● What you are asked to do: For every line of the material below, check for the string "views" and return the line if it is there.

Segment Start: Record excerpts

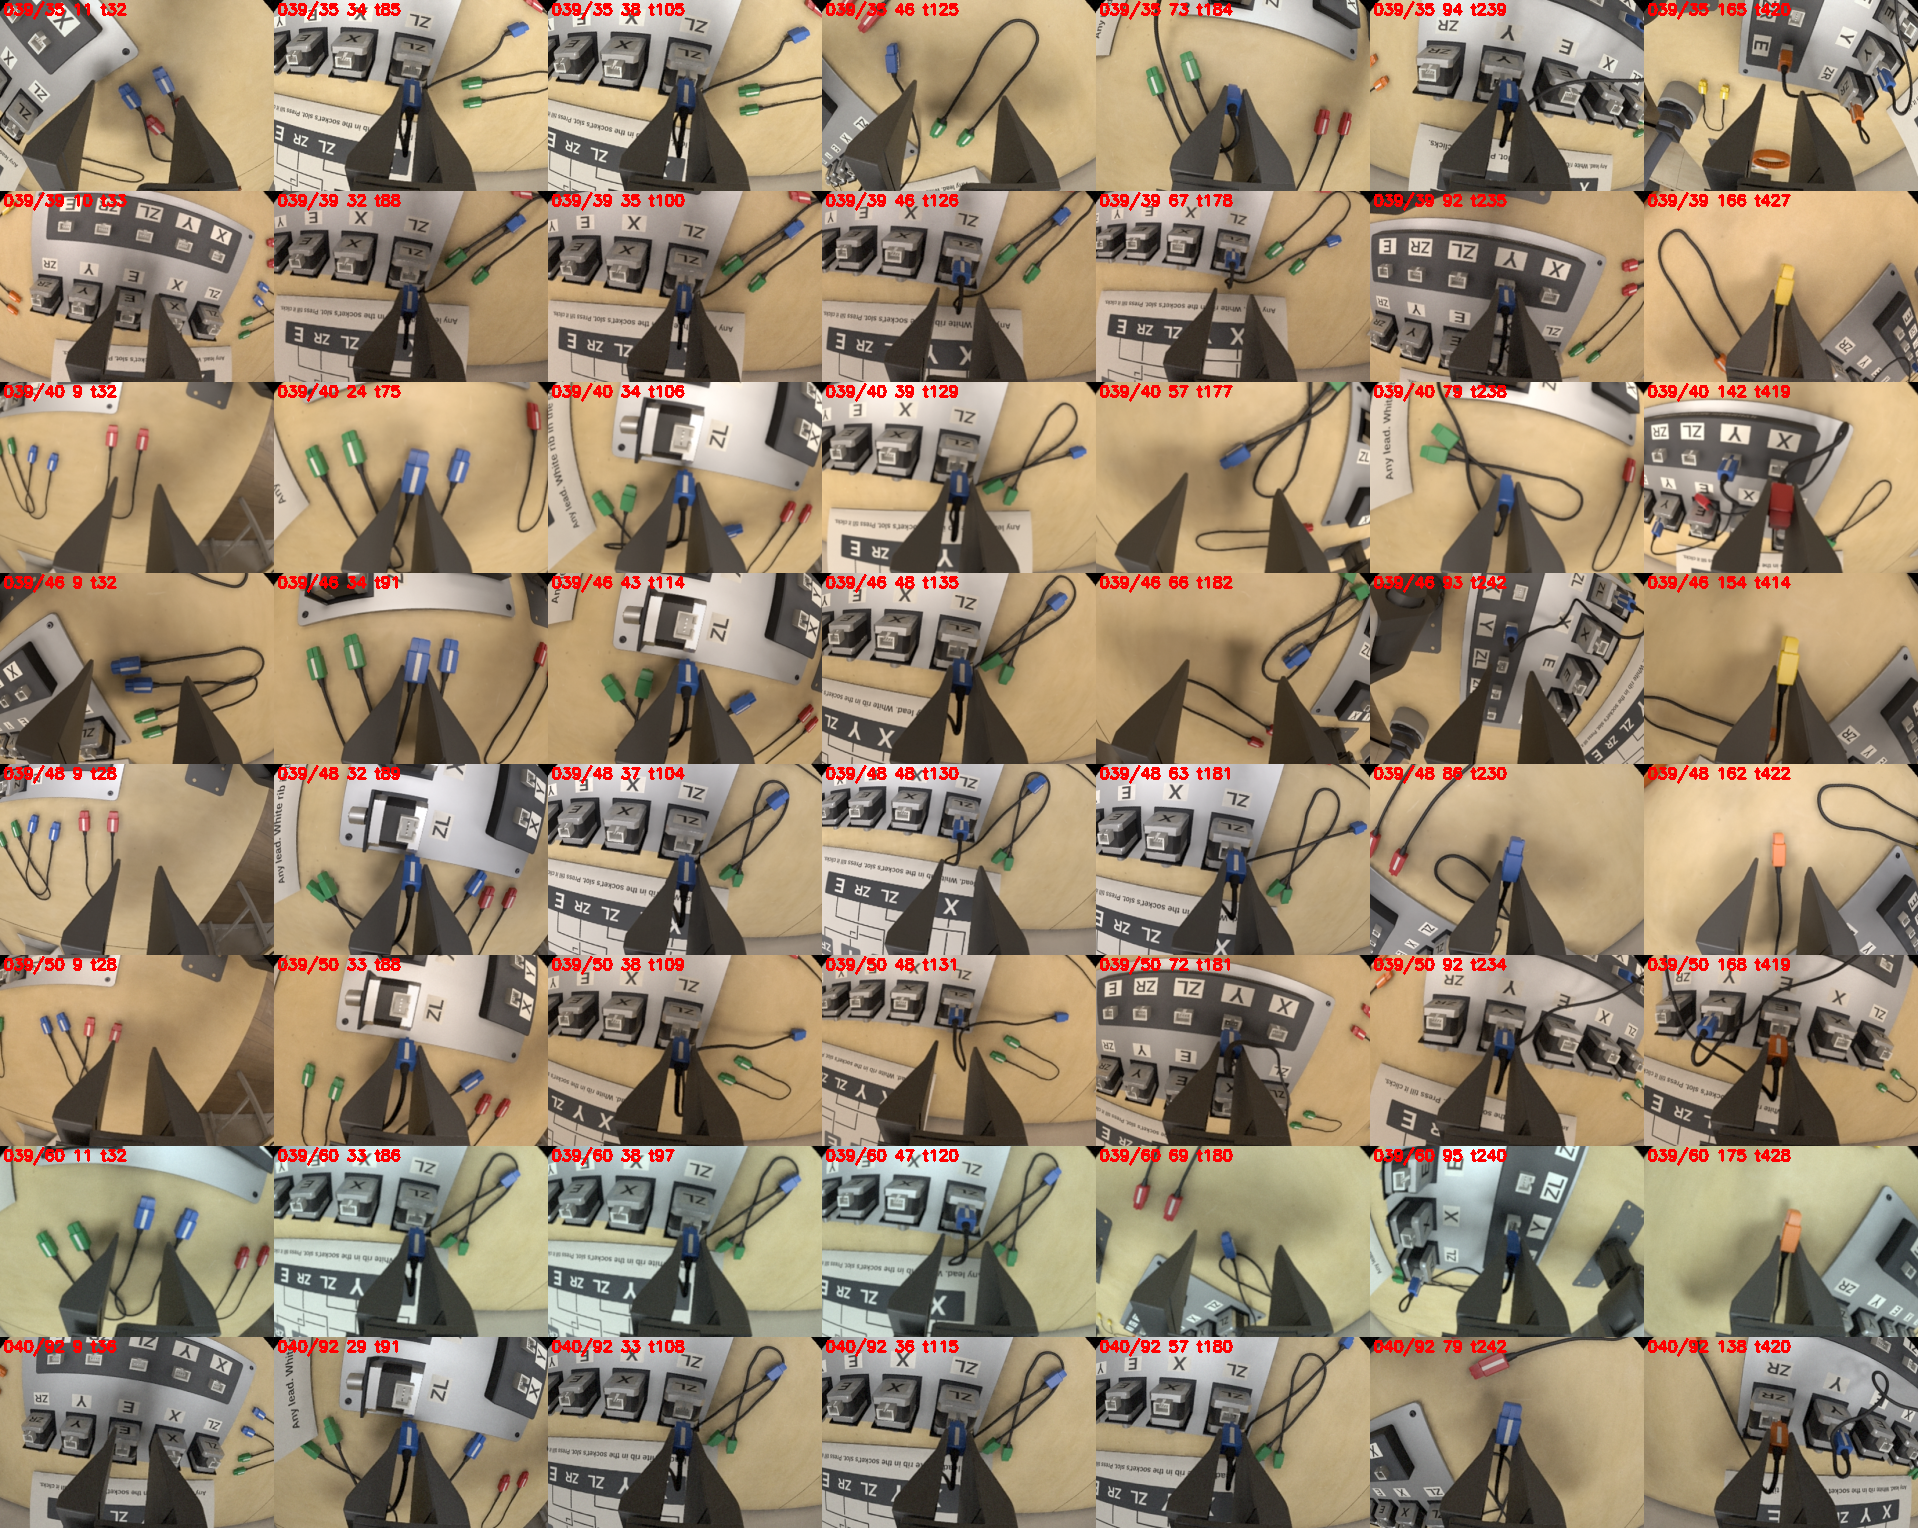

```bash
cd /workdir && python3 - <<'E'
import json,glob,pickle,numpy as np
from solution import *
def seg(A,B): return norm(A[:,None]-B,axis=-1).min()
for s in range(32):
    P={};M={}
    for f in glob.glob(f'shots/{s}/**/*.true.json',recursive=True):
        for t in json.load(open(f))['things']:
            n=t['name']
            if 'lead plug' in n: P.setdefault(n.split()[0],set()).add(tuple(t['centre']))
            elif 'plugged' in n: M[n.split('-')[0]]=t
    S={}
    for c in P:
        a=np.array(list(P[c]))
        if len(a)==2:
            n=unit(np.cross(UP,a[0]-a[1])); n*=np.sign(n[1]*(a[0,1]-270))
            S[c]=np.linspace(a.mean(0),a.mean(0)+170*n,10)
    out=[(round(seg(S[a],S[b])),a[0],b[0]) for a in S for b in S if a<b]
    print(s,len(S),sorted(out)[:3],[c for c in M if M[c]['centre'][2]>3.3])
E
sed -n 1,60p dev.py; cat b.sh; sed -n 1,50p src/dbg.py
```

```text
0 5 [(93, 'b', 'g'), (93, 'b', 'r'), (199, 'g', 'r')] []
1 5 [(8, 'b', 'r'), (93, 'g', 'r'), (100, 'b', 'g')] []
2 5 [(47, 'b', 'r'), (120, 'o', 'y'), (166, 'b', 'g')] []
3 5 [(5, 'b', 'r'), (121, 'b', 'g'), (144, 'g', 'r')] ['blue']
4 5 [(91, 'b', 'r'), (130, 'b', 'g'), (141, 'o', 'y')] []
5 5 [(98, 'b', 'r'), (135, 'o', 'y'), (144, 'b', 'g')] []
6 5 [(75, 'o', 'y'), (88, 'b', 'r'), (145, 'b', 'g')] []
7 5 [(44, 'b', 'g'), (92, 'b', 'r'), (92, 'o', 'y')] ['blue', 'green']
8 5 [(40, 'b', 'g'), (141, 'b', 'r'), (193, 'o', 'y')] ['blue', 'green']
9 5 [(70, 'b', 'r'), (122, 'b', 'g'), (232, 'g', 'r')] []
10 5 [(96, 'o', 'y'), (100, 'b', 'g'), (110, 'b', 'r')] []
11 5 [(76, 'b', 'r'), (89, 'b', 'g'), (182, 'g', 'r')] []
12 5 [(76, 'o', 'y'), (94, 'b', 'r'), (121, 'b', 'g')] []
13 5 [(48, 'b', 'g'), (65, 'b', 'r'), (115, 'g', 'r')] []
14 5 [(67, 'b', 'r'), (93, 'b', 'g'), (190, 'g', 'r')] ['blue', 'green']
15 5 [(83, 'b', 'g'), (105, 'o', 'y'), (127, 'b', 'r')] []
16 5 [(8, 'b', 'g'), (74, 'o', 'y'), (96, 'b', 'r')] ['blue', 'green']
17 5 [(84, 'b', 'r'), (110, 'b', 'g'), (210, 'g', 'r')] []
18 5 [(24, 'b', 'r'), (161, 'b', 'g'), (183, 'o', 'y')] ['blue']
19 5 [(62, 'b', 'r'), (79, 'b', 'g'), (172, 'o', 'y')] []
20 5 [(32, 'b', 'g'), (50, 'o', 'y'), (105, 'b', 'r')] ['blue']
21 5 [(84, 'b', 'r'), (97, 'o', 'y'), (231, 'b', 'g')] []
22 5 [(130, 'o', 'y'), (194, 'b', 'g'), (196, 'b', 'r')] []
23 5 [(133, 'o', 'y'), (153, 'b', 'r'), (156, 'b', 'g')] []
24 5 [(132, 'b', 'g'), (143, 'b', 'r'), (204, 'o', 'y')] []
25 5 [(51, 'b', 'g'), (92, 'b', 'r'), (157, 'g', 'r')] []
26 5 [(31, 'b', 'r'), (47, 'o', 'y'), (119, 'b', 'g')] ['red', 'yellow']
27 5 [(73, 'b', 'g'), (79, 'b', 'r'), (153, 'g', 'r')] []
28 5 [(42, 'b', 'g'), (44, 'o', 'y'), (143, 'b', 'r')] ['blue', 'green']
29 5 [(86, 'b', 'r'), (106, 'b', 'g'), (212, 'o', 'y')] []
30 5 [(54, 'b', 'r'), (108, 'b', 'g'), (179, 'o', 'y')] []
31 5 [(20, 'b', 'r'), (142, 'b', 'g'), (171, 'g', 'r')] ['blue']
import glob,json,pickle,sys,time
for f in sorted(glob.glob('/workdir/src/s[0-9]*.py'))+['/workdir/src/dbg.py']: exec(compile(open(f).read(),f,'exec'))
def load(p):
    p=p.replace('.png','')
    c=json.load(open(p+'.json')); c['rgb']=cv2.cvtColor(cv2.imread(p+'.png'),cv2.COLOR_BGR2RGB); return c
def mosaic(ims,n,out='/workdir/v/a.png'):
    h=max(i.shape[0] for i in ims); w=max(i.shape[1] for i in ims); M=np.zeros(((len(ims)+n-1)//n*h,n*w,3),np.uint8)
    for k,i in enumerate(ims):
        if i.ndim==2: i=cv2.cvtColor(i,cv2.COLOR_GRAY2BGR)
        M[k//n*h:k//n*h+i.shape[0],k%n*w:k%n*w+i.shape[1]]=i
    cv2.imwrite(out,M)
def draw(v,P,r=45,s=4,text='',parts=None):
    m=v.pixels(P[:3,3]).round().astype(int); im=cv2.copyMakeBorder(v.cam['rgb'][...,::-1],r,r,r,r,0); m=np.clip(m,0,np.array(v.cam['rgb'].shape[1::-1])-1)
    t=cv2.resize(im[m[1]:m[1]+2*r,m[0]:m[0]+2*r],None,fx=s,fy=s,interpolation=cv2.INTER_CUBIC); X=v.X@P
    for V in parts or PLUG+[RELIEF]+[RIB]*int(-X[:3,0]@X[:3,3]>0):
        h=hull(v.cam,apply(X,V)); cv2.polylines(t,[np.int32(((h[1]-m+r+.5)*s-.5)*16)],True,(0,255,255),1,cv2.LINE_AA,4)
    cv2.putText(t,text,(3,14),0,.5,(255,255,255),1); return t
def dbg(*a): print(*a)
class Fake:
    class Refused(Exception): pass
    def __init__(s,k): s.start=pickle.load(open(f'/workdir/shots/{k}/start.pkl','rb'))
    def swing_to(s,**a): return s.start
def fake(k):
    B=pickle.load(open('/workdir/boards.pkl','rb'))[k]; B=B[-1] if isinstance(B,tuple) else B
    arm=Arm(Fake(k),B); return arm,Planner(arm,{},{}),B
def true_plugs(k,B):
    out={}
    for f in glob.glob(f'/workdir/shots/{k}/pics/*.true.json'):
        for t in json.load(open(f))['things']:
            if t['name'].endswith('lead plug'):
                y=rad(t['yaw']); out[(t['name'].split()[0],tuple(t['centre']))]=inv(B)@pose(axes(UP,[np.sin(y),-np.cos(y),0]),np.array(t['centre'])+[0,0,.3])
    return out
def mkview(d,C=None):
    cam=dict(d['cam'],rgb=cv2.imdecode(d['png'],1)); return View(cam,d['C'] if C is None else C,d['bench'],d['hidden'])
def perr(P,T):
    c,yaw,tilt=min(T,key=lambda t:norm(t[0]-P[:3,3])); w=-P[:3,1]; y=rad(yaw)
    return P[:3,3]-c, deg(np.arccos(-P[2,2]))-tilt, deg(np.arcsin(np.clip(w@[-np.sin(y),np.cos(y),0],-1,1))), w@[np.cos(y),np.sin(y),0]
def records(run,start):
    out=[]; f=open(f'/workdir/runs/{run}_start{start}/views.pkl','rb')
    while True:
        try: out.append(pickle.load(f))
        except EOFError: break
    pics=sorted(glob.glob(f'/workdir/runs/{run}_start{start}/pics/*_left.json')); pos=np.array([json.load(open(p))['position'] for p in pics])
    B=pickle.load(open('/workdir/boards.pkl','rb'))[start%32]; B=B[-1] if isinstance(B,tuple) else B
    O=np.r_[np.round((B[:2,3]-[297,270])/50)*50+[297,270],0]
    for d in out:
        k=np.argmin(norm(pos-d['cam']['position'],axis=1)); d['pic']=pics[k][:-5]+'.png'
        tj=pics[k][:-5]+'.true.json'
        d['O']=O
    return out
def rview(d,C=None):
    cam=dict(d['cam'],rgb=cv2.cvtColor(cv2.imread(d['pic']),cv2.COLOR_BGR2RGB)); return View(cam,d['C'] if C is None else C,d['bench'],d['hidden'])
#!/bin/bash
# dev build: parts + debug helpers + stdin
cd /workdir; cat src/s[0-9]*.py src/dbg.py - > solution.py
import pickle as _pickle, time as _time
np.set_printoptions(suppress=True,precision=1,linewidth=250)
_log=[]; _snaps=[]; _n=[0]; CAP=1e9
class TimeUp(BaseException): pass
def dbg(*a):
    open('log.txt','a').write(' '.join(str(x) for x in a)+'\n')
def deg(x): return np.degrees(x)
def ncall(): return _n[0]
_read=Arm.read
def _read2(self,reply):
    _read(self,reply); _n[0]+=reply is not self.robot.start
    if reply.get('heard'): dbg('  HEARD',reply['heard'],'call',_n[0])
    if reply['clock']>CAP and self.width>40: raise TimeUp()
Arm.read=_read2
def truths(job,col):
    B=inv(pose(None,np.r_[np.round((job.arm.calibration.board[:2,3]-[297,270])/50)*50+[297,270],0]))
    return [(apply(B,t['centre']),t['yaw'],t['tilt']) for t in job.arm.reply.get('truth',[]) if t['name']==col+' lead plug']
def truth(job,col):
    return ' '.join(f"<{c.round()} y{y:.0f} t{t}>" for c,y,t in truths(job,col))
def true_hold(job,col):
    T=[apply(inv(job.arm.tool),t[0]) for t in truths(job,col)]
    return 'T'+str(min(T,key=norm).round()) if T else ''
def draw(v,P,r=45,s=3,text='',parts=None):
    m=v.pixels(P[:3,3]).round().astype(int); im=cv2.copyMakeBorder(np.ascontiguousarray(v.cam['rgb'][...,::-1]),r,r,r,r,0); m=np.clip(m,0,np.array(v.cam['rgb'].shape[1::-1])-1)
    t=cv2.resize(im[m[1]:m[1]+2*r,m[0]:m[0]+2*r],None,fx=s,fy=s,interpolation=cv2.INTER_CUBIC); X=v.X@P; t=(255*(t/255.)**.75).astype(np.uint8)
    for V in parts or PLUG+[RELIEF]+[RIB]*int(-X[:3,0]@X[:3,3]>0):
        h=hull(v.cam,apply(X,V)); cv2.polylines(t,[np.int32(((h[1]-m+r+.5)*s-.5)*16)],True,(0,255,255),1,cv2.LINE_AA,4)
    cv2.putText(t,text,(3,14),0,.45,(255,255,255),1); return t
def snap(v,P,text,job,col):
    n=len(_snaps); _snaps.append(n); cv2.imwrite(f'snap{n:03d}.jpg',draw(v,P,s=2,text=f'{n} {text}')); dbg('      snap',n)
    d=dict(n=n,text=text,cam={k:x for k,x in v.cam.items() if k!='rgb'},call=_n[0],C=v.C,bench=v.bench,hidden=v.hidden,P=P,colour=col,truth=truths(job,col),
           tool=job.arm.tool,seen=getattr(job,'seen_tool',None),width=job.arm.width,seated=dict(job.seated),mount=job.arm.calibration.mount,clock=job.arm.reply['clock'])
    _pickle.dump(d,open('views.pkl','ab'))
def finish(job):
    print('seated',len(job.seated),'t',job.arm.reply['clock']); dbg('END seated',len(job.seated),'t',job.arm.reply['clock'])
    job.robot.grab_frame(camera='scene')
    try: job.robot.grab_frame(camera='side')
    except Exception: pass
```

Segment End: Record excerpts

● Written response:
    out=[]; f=open(f'/workdir/runs/{run}_start{start}/views.pkl','rb')
    _pickle.dump(d,open('views.pkl','ab'))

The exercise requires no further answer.